Few Films will ever reach that emotional territory that leaves an imprint on your heart forever. Luca Guadagnino‘s Call Be My Your Name after making a splash on the Festival circuit, is primed exactly to do this.
Adapted from André Aciman‘s Novel of the same name, this Film is a tale of first love capturing it like a metaphorical peach ripe for the picking, that one beautiful fleeting moment of falling head over heels in love with someone for the first time. 17-year-old American-Italian student Elio (Timothée Chalamet) and his parents (Michael Stuhlbarg and Amira Casar) host an American student named Oliver (Armie Hammer) at their home in northern Italy in the summer of ’83. Bonding over their heritage and sexuality, the two despite a bit of tension and struggle in finding their own identities, are enamored by one another. With Summer’s end and Oliver‘s impending return to America always in the background, we witness a beautiful bond between these two young men and where it takes them to.

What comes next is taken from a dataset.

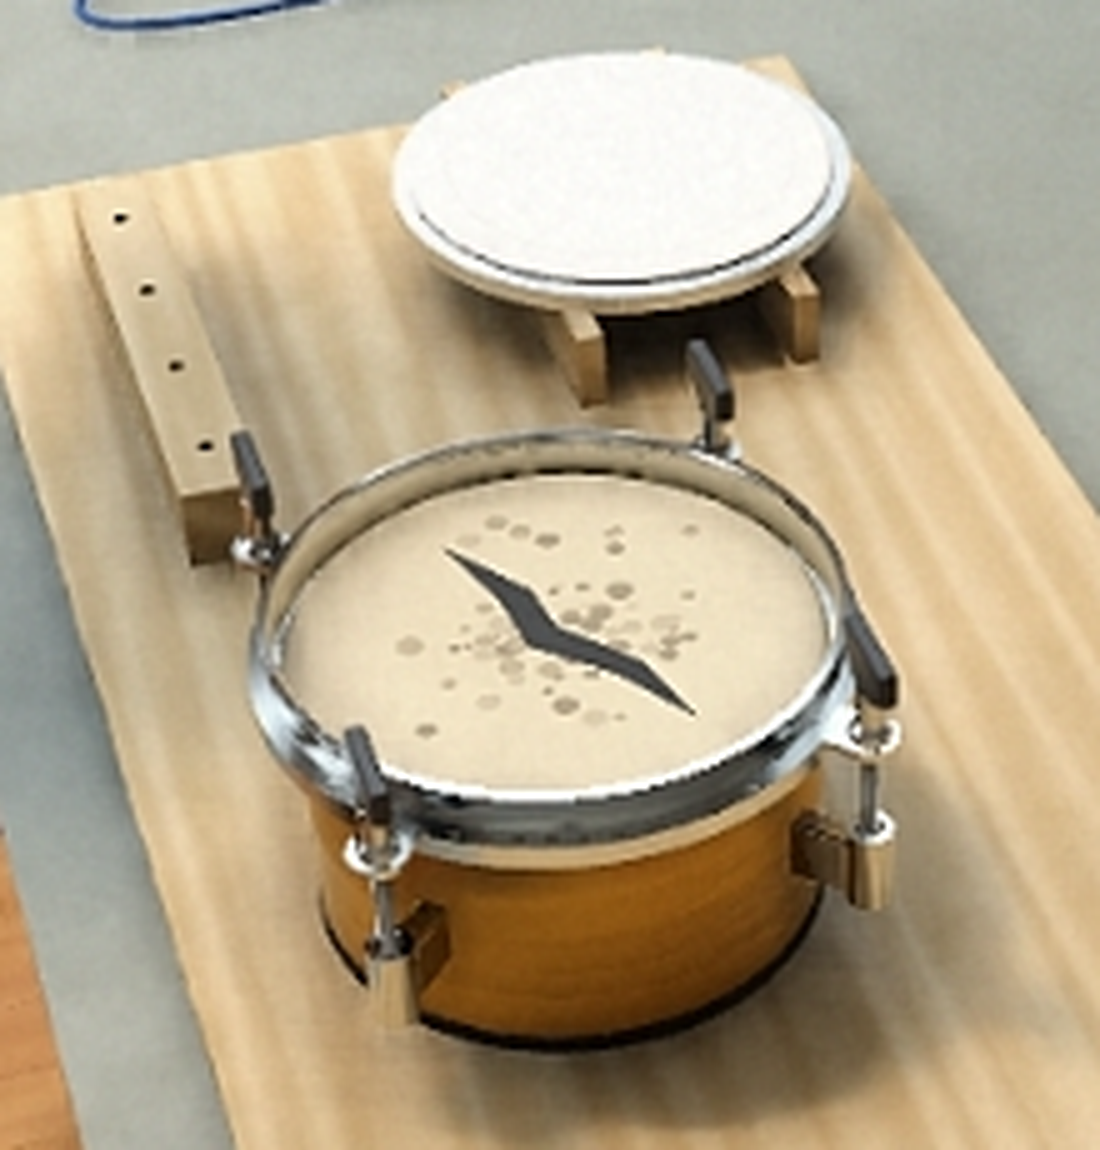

Guadagnino has a knack for storytelling as seen in recent Films like I am Love and A Bigger Splash, which time and again has gotten us into a juicy, tangled mess. On that same token, we find ourselves not quite ever wanting to leave as we become hypnotized by the magnificence of Sayombhu Mukdeeprom‘s cinematography and the complicated emotions of our two leads. Above this, the largely synthy and moody ’80s Soundtrack fueled by The Psychedelic Furs’ Love My Way in itself is a character within the Film, equally important in transporting us into the moment.
Chalamet, a fresh face who has been honing his craft for several years on Television (Homeland, Royal Pains), delivers a major breakthrough performance that is daring and enchanting. He disappears completely into Elio and captures his frightening intelligence and at once a burning curiosity and naïveté about the world and love. Hammer, while having delivered some fine work in his career already, does outstanding work as the scholarly Oliver, never revealing too much and this perhaps has us falling for him much like Elio. Stuhlbarg saves the best for last in a pivotal moment late in the Film that is powerful and sobering.
The buzz surrounding CALL ME BY YOUR NAME truly is warranted and cannot be missed amidst the rush of Awards Season contenders to surface of late. It captures beautifully the intoxicatingly-sweet nectar that is falling in love the first time and also the inconsolable pain of having your heart broken the first time.
Mongrel Media release CALL ME BY YOUR NAME Friday, December 15, 2017 in Toronto. More cities to follow.